Just as the set design is itself a character in the show, every actual character in this show serves a great purpose and has a well-explored arc, even the minor characters. Nothing in this wild stew is just filler, which is quite remarkable in Hollywood these days.
With all that being said, you cannot watch this show while doing other things; it does require your complete attention to appreciate. Otherwise, it will come off as annoying, pretentious, and you will easily get lost. Watch this show alone when you have time to devote to a great story without pretense or expectation and it will somehow both subvert and supply every expectation you want from great storytelling.
Maniac is one of the year’s most refreshing series and a series that always seems 10 seconds away from declaring, “The most complicated computer of all is the human mind.” It’s hypnotizing eye candy that won’t completely nourish the brain or the soul, but it will satiate them for a little bit.

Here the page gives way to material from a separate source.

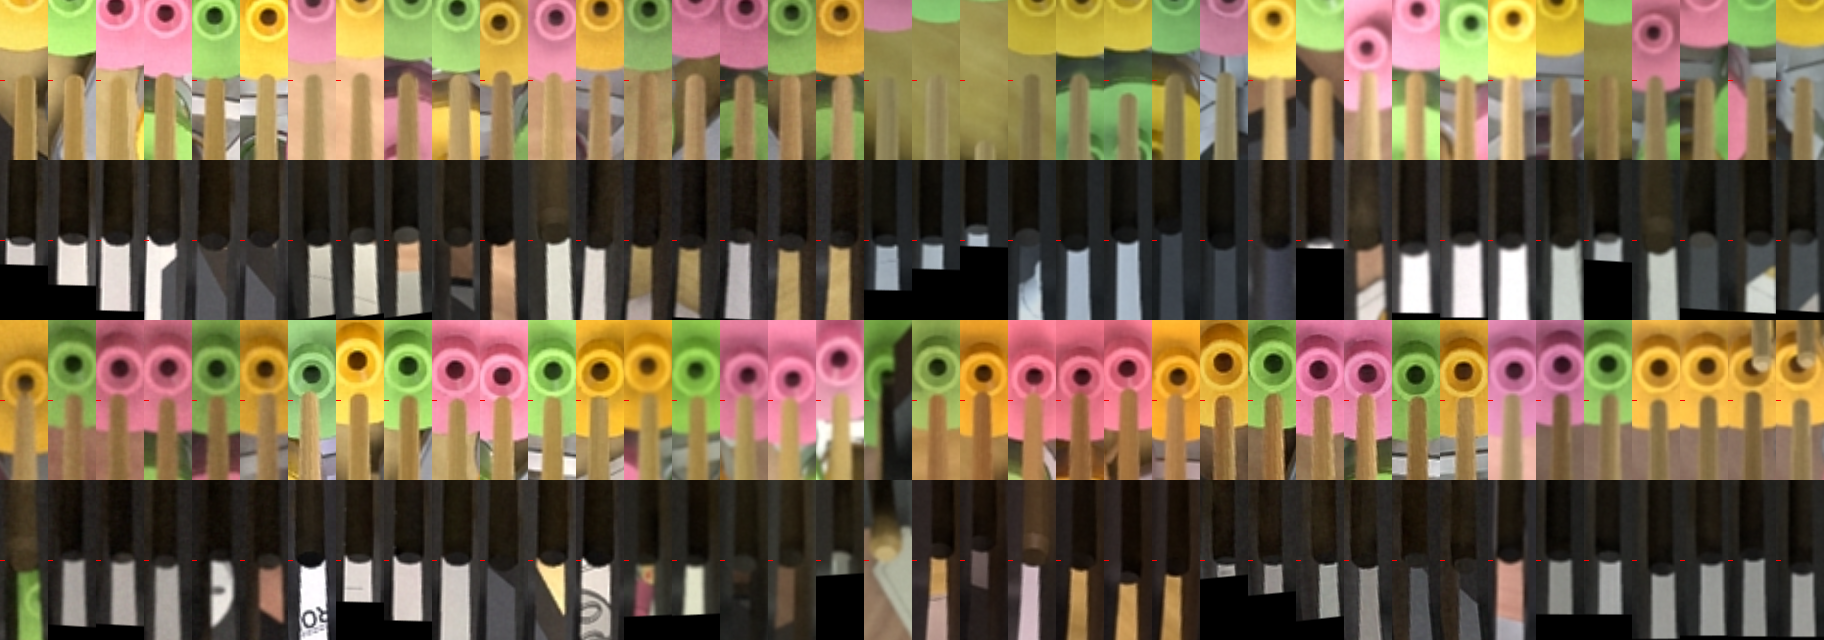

Maniac is inventive and well-paced enough (the episodes clock in at a welcome 40 minutes or less) to breeze past its missteps. ... In an age of desiccated puzzle-stories, Maniac puts emotion first, even at the risk of sentimentality. It’s a heart-shaped Rubik’s Cube, a funny, consistently surprising fable of broken machines trying to reassemble themselves.
There’s a fusion here between modern melancholia and those romps where potential lovers keep encountering one another in skips through time, which sounds tedious but works somewhat splendidly, once the series gets going. ... Hill and Stone are both terrifically capable at conveying the series’s many moods, while Theroux looks especially grateful to be hamming it up after so much deeply-furrowed frowning in “The Leftovers.”
When Maniac is good, it’s funny, affecting, and fascinating; when it’s not good, it’s like having a conversation with a student in a Psych 101 class who wants to tell you about a dream they had last night and what it might mean. It leaves the series as a rambling journey that some will find charming and others frustrating.
Promising themes dissolve, episode by episode, into something more like forced quirkiness, revealing a buried conventionality, the curse of way too much cool-looking TV. ... Even an unreal world needs characters who make sense, particularly in a series that is as gooily devoted to exploring those characters’ inner lives as Maniac turns out to be. On this level, the show is half-baked and inconsistent.
Thrilling, laugh out loud hilarious, thought provoking, and a non-stop fountain of fresh ideas! This is my favorite show of the past few years. The whole cast shines, with Jonah Hill, Emma Stone, and Justin Theroux at peak performance. I can't recommend this flawless show strongly enough. It should win all the Emmys.
Brilliant. So glad I found this on a "watch if you liked The OA list", it fit what I was hoping for almost perfectly (much better than Russian Doll).
(It's a shame it's so hard to find this title on here, after the diphits running MC decided to bury everything made by Netflix in the search results.)
Incredibly interesting but dare I say not very fun at all. Unless you actually read that the series is supposed to be a dark comedy as well as drama not a lot of the jokes land and their weirdness can be attributed to the "wackiness" of the characters.